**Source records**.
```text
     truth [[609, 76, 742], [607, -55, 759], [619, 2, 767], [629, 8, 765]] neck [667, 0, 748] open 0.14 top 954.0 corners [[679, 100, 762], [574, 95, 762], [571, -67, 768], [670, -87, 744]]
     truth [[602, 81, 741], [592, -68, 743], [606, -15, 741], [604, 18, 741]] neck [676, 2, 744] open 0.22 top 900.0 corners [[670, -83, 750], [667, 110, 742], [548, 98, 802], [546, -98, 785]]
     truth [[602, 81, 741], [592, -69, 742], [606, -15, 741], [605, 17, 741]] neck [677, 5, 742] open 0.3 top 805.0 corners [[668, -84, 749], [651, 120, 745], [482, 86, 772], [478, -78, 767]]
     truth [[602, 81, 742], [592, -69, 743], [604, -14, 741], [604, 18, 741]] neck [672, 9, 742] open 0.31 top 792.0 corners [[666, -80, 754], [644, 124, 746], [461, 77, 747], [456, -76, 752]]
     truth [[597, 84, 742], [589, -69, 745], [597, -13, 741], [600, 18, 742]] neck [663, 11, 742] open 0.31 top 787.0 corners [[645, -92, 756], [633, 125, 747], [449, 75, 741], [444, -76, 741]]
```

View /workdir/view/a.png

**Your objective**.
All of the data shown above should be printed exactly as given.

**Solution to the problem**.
```text
     truth [[609, 76, 742], [607, -55, 759], [619, 2, 767], [629, 8, 765]] neck [667, 0, 748] open 0.14 top 954.0 corners [[679, 100, 762], [574, 95, 762], [571, -67, 768], [670, -87, 744]]
     truth [[602, 81, 741], [592, -68, 743], [606, -15, 741], [604, 18, 741]] neck [676, 2, 744] open 0.22 top 900.0 corners [[670, -83, 750], [667, 110, 742], [548, 98, 802], [546, -98, 785]]
     truth [[602, 81, 741], [592, -69, 742], [606, -15, 741], [605, 17, 741]] neck [677, 5, 742] open 0.3 top 805.0 corners [[668, -84, 749], [651, 120, 745], [482, 86, 772], [478, -78, 767]]
     truth [[602, 81, 742], [592, -69, 743], [604, -14, 741], [604, 18, 741]] neck [672, 9, 742] open 0.31 top 792.0 corners [[666, -80, 754], [644, 124, 746], [461, 77, 747], [456, -76, 752]]
     truth [[597, 84, 742], [589, -69, 745], [597, -13, 741], [600, 18, 742]] neck [663, 11, 742] open 0.31 top 787.0 corners [[645, -92, 756], [633, 125, 747], [449, 75, 741], [444, -76, 741]]
```

View /workdir/view/a.png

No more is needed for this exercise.